Mit der Entscheidung von Ford hat sich alles verändert: Als erster Konkurrent gab das Unternehmen in diesem Mai eine Supercharger-Kooperation mit Tesla in Nordamerika bekannt, in der die eigenen Kunden die fremden Säulen zunächst über Adapter nutzen können und neue Elektroauto ab 2025 mit den passenden Buchsen ausgestattet werden. In rascher Folge schlossen sich weitere wichtige Hersteller in den USA an, und inzwischen hat das Supercharger-System gute Chancen, wie von Tesla vorgeschlagen ein offizieller Standard zu werden. In einem YouTube-Interview hat der Ford-Chef Jim Farley jetzt erklärt, welche Überlegungen hinter der Partnerschaft stehen.
Ford mit frühem Supercharger-Interesse
Demnach fühlte Ford bei Tesla schon vor, nachdem das Unternehmen vor zwei Jahren Doug Fields zu sich zurückgeholt hatte. Der ehemalige Apple- und Tesla-Manager hatte seine Karriere bei Ford begonnen und wurde dann Chef der neuen Einheit Model e, die das Elektroauto-Geschäft umfasst. Die frühen Gespräche versandeten, berichtet der CEO von Ford in dem aktuellen Interview mit dem YouTube-Kanal The Kilowatts. Doch nach der Verabschiedung neuer US-Gesetze, die Förderung für freie Tesla-Supercharger ermöglichen, seien sie „wirklich ernsthaft“ wieder aufgenommen werden.
Die Gelegenheit für das Interview ergab sich während einer Testreise, die Farley mit dem elektrischen Pickup F-150 Lightning über 1100 Meilen in Kalifornien und Nevada absolvierte. Dabei habe er viel gelernt, erklärte der Ford-Chef. Unter anderem wolle er ab sofort nie mehr von Reichweiten-Angst sprechen und stattdessen von Ladeangst. Diese habe er unterwegs mehrfach beobachtet.

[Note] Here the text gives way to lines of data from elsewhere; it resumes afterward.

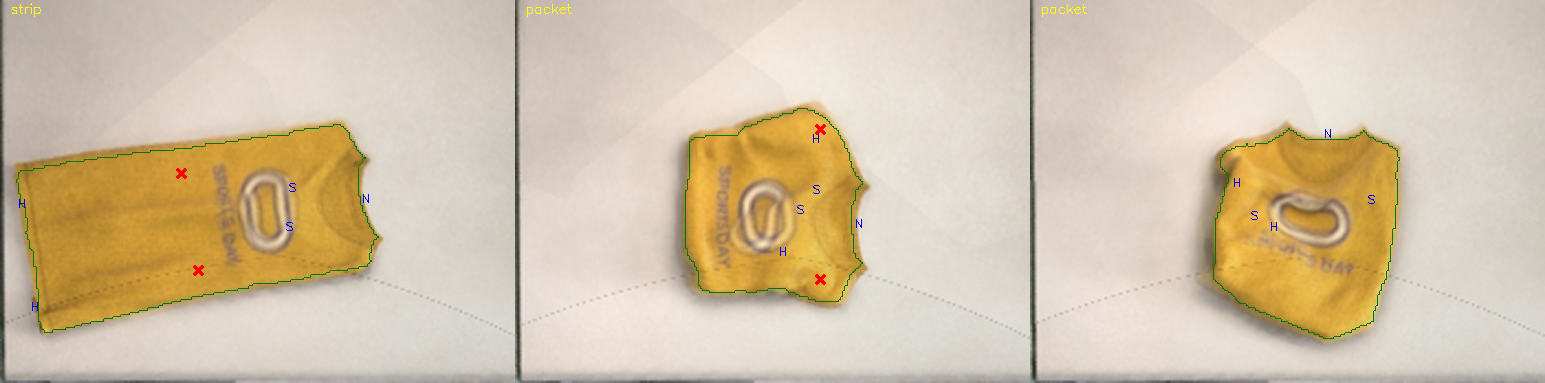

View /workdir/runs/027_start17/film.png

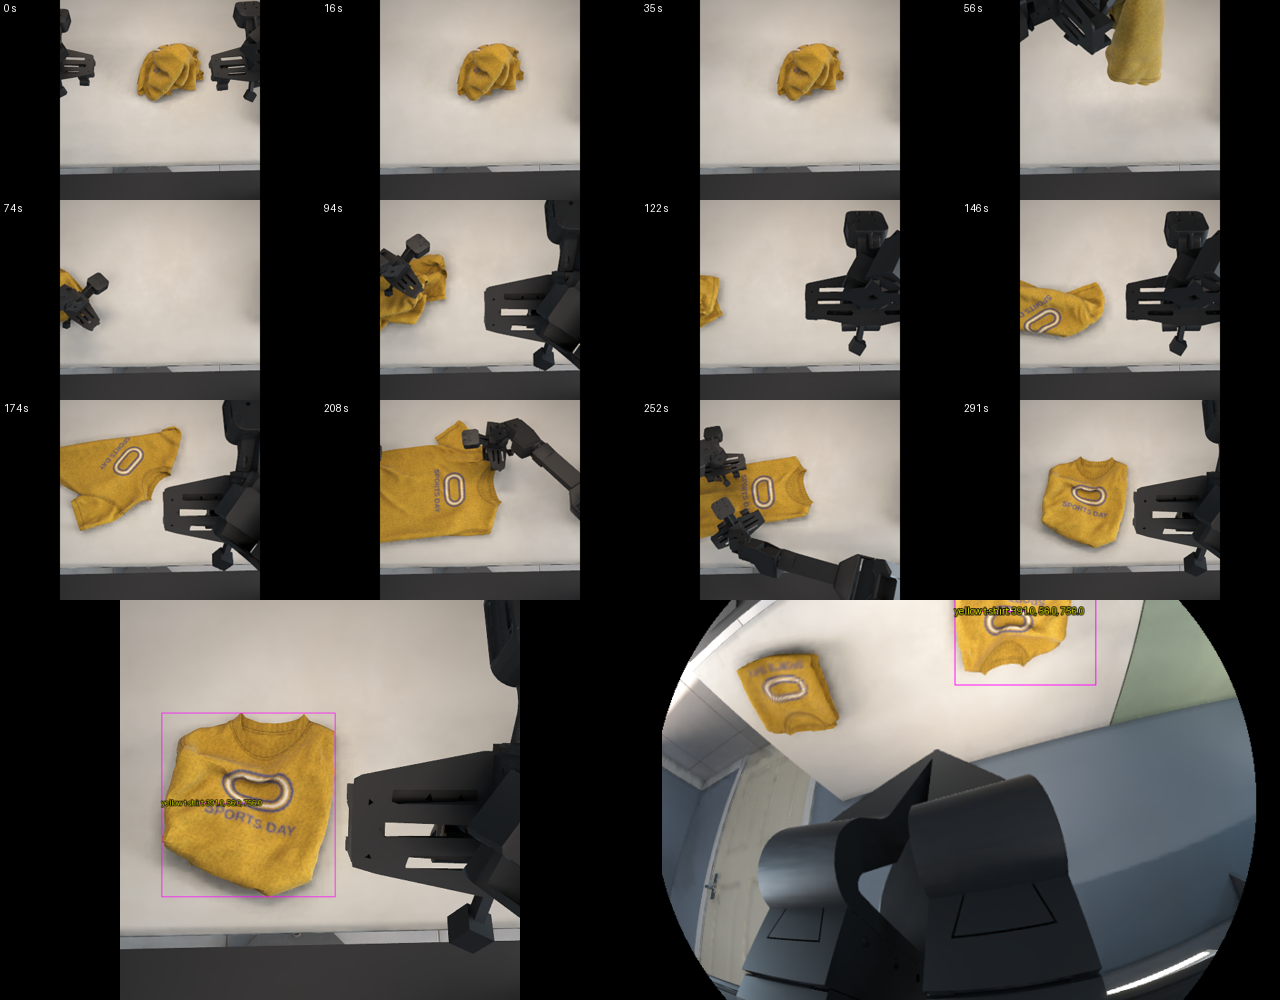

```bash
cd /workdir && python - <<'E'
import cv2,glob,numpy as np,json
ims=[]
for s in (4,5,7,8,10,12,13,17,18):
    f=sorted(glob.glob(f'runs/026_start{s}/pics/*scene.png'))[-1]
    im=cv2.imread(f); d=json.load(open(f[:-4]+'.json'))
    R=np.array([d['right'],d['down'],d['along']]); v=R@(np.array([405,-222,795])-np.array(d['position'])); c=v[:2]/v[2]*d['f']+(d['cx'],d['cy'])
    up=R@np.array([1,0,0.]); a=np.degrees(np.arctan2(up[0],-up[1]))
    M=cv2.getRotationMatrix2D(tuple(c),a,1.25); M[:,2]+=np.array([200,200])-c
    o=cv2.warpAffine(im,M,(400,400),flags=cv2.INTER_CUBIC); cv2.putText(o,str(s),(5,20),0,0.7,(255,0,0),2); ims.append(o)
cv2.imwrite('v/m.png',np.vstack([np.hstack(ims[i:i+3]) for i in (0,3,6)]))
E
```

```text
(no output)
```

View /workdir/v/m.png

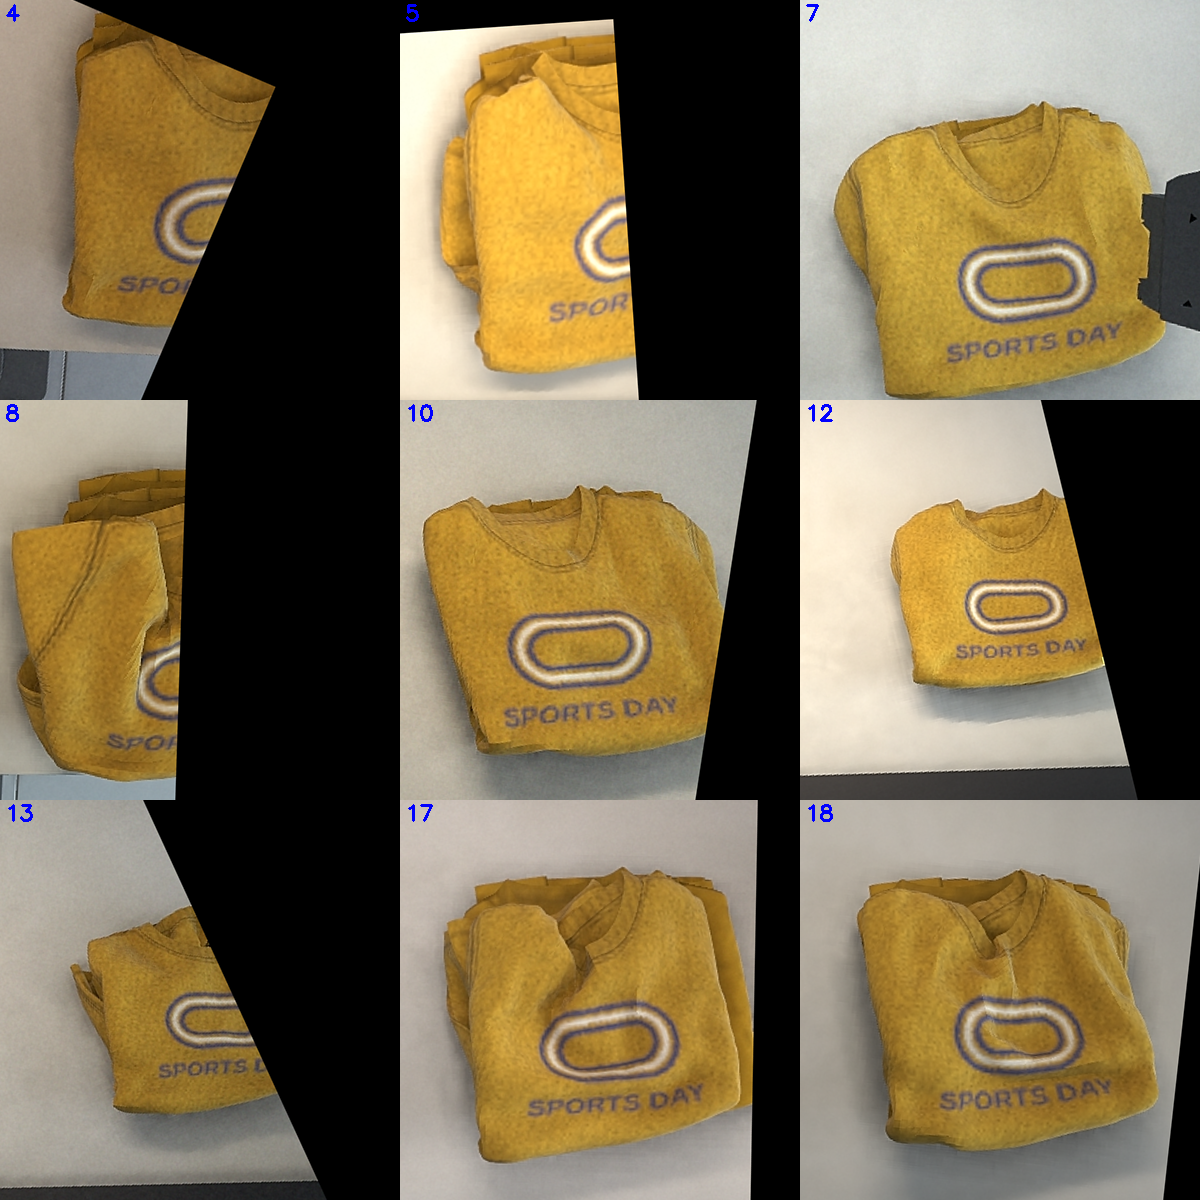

Mit dem Schritt von Elektroautos von Pionieren in die Masse, wie er jetzt auch in den USA anstehe, bekomme man Kunden mit sehr wenig Wissen und habe somit „ein riesiges menschliches Problem“ zu lösen.
Wie unterschiedlich weit Tesla auf der einen Seite und andere Elektroauto-Hersteller beim Ladekomfort sind, konnte Farley an einer Station in Kalifornien sehen, an der es sowohl Supercharger als auch andere Gleichstrom-Säulen gab, berichtet er in dem Interview: Die Tesla-Fahrer hätten in ihren Autos gesessen und Videos geschaut, während die anderen draußen miteinander sprachen, um sich Tipps zu holen oder zu geben – so wie es an den Supercharger-Stationen vor einigen Jahren gewesen sei.
Nicht nur Tesla soll profitieren
Er hasse es, das zu sagen, aber eindeutig habe Tesla mit der automatischen Authentifizierung beim Einstecken die bessere Lösung, erklärte Farley weiter. Als sich die Möglichkeit bot, Supercharger für die eigenen Kunden nutzbar zu machen, habe Ford deshalb gar nicht lange nachdenken müssen. Und die Vorteile dieser Kooperation liegen nach seiner Aussage gar nicht so sehr nur auf Tesla-Seite: Wer von der reinen Elektroauto-Marke auf Ford umsteige, könne das in der Gewissheit tun, trotzdem weiter das Supercharger-Netz nutzen zu können. Und wenn Tesla-Fahrer beim schnellen Laden öfter auf Ford-Elektroautos stoßen, werde das vielleicht ihre Neugier darauf wecken.